The International Organisation for Standardisation defines business continuity as: “the capability of an organisation to continue the delivery of products or services at acceptable predefined levels following a disruption”. Business resilience, on the other hand, it defines as: “the ability of an organisation to absorb and adapt in a changing environment to enable it to deliver objectives and to survive and prosper”.
In a nutshell, the difference between continuity and resilience can be boiled down to merely surviving or thriving when the unexpected occurs.
The 2019 crisis report by PricewaterhouseCooper found that seven out of 10 organisations surveyed had experienced at least one severe crisis in the previous five years. But businesses need to take that extra step, so that when future disruptions and upheavals arise their structures and processes will be so rigorously designed that they will have achieved business resilience.
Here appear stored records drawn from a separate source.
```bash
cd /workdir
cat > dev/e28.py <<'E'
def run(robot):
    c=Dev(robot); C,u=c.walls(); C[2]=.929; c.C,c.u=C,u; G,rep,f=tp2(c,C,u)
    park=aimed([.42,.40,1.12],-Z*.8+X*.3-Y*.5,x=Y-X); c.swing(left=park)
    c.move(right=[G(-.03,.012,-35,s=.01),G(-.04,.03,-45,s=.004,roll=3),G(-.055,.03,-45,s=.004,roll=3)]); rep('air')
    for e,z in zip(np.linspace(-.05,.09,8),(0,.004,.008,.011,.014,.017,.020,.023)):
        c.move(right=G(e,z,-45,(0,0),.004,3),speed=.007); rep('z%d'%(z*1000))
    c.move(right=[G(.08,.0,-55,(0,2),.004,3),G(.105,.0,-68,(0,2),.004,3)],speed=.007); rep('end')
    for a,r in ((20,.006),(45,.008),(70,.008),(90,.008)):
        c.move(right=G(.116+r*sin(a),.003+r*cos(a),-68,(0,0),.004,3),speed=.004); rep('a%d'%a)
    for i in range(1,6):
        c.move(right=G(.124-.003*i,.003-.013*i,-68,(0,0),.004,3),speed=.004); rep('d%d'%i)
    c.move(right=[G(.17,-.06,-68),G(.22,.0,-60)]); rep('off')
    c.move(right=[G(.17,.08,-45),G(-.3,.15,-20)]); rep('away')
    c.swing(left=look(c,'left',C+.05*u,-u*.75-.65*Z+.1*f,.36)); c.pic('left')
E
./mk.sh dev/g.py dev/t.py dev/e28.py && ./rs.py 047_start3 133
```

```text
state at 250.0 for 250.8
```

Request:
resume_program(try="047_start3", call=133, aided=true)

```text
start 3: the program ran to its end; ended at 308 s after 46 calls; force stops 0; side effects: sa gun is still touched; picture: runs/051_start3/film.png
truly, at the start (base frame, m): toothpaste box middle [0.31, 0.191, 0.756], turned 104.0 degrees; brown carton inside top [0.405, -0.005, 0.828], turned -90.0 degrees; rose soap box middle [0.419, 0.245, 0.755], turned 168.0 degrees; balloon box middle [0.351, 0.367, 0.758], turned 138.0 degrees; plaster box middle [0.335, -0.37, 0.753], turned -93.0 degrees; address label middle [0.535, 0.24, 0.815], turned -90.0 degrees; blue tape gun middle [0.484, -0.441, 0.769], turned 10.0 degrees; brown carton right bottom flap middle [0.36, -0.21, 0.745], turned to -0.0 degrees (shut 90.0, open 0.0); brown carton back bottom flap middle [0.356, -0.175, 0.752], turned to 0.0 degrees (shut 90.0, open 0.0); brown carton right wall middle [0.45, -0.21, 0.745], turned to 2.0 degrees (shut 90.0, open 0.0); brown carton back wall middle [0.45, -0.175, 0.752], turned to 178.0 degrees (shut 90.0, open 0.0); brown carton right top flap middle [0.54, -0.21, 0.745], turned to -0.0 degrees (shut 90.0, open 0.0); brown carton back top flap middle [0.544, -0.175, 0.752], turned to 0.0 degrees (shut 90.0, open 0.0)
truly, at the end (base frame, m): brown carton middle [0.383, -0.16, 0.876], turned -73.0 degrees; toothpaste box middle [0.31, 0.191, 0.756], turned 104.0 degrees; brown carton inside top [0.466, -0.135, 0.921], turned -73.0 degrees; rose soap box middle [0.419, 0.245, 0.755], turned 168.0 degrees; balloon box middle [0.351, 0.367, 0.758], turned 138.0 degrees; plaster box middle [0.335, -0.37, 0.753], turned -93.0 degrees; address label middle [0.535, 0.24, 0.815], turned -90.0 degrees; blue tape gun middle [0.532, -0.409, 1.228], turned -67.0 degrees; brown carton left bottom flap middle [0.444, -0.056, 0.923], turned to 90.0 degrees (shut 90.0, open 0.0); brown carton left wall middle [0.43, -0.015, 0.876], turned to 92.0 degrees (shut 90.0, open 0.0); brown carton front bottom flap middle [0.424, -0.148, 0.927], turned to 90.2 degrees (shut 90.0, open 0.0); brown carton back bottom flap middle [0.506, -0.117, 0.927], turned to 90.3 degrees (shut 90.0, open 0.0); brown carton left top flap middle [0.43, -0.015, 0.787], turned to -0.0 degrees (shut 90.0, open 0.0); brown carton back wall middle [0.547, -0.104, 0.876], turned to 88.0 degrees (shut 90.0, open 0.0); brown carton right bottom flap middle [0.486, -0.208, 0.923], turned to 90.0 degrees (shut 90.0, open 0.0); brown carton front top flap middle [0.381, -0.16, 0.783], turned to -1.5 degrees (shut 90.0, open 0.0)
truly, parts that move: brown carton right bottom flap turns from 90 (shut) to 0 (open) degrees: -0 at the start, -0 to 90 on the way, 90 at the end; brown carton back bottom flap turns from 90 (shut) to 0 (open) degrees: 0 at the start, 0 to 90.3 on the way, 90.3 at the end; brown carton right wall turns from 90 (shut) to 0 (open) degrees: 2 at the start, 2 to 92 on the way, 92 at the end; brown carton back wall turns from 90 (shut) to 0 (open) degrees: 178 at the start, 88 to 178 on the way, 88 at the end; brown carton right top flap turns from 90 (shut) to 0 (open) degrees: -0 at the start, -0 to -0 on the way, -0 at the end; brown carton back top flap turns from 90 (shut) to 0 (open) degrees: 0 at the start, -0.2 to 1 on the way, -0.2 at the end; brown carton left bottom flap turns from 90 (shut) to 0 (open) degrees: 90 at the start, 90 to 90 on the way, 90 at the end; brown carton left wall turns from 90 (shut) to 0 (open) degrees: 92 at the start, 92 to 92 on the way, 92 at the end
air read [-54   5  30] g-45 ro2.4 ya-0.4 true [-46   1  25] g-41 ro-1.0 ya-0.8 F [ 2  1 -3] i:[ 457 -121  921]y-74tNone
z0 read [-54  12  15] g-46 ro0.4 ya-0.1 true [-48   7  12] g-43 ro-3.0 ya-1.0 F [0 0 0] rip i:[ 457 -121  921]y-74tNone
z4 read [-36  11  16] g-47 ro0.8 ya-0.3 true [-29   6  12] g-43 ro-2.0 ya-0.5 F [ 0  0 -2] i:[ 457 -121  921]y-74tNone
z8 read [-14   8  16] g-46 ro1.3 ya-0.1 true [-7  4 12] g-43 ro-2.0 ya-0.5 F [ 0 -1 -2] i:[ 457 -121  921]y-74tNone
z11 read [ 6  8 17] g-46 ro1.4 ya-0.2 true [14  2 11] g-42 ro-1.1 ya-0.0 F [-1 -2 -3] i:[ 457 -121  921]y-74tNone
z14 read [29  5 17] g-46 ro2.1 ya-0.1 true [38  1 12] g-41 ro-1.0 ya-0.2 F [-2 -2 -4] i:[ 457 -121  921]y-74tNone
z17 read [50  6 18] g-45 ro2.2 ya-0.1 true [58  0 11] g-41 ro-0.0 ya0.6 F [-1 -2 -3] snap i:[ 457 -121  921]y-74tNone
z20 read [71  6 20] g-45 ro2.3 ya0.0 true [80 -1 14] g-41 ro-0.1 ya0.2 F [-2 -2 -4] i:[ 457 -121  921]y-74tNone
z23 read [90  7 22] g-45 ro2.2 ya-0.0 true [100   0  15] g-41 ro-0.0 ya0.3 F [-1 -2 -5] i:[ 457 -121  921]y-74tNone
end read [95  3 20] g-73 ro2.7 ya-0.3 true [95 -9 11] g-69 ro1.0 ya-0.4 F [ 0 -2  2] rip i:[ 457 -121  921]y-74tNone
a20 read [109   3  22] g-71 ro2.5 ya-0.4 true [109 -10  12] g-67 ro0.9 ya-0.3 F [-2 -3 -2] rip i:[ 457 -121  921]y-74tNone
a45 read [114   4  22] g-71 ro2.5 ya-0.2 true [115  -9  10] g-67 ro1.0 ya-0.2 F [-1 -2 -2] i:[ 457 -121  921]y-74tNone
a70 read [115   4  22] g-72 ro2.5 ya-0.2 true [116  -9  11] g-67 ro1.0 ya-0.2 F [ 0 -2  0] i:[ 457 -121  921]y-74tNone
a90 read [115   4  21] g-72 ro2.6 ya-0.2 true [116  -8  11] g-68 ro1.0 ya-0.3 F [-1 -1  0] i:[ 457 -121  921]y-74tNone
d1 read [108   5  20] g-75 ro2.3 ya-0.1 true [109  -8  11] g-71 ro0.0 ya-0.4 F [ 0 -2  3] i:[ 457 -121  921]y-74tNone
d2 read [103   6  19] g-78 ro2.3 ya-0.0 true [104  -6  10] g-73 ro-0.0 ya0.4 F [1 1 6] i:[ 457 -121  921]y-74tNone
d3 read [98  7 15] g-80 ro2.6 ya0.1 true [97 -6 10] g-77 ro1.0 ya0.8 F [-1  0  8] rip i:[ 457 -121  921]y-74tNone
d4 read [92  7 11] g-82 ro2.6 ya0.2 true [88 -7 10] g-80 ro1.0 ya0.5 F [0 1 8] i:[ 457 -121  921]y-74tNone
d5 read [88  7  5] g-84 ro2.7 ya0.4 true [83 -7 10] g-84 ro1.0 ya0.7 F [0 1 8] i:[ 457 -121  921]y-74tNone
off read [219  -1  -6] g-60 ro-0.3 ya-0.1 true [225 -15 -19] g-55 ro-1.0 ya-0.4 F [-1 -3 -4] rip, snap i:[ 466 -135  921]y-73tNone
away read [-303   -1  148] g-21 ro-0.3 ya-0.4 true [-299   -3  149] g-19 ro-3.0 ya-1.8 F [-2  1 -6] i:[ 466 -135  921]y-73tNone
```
This means they will be much better placed to navigate such increasing problems as cyber attacks, extreme weather events and the impacts of social unrest.
And the first step for IT teams to achieve this is via network resilience.
In Cisco’s 2021 Global Networking Trends Report, the global IT and networking conglomerate identifies five key networking trends that can assist organisations in moving from continuity to practical and robust resilience.
1. Remote workforce security
As remote working continues to rise, IT teams must optimise the cost, security and performance for each staff member, and extend enterprise-class operations and governance from the office to the home. All of this can be challenging, particularly regarding security and end-user behaviour. Tools to mitigate this include:
- scaling VPNs (virtual private networks) to protect remote employees
- using multifactor authentication to protect applications, and
- deploying a secure access services edge (SASE) to offer protection for multi-cloud access.
2. Safe return to workplaces
While practical health and safety measures are top of mind for those organisations welcoming some or all of their workforces back into offices, there are IT considerations that will assist in promoting a business resilient enterprise, with a reported 62 percent deploying more pervasive video conferencing rather than face-to-face meetings and 36 percent focusing on remote NetOps (network operations) and help desks. This has the combined advantage of further ensuring physical distancing, but also assisting the organisation in enacting any DR (disaster recovery) plans it has created. Additional steps to facilitate a safe return to the workplace include:
- stress testing of the network
- automating identity-based secure access, and
- performing location-based analytics, such as monitoring, alerts and insights to protect the health and safety of stakeholders by leveraging existing Wi-Fi networks.
3. Facilitating a multi-cloud environment
The IT equivalent of not putting all your eggs in one basket, a multi-cloud model distributes applications, workloads and data across on-premises data centres and public cloud providers. The result is a reduction in costs, an increase in flexibility and, most importantly from a business resilience perspective, protection against catastrophic failures. A successful multi-cloud network strategy includes:
- workload – simplifying policies, security and management across data centres and various public clouds, and
- access – adopting SD-WAN (software-defined area networks) and SASE approaches gives consistent secure access for users and devices both remotely and on premises.
4. Automation of operations
External challenges have led to greater strain on NetOps teams, not just from the upsurge in remote workers, but also from significant fluctuations in client counts, application traffic patterns and the use of tools and systems such as e-learning, video conferencing and virtual events. Automation of processes is able to facilitate their rapid and continual improvement, and a step-by-step approach is the ideal way to achieve this by automating:
- repetitive administrative tasks
- network access, onboarding and segmentation
- network policy within the enterprise data centre
- cloud policy, and
- end-to-end multi-domain policy-based segmentation.
5. Leverage of AI-powered network analytics
Advanced analytics assist NetOps teams to make prompt, informed and smart remediation decisions. Some of the outcomes AI-enabled networks, combined with machine learning techniques, can achieve include:
- greater detection accuracy
- faster remediation
- automated policy management
- fewer degradations, and
- peer intelligence.
Events such as the 2020 Australian bushfires and ongoing crises such as COVID-19 have shown that business resilience is now a top priority for organisations and one of the most important pathways to achieve it is ensuring network resilience first and foremost.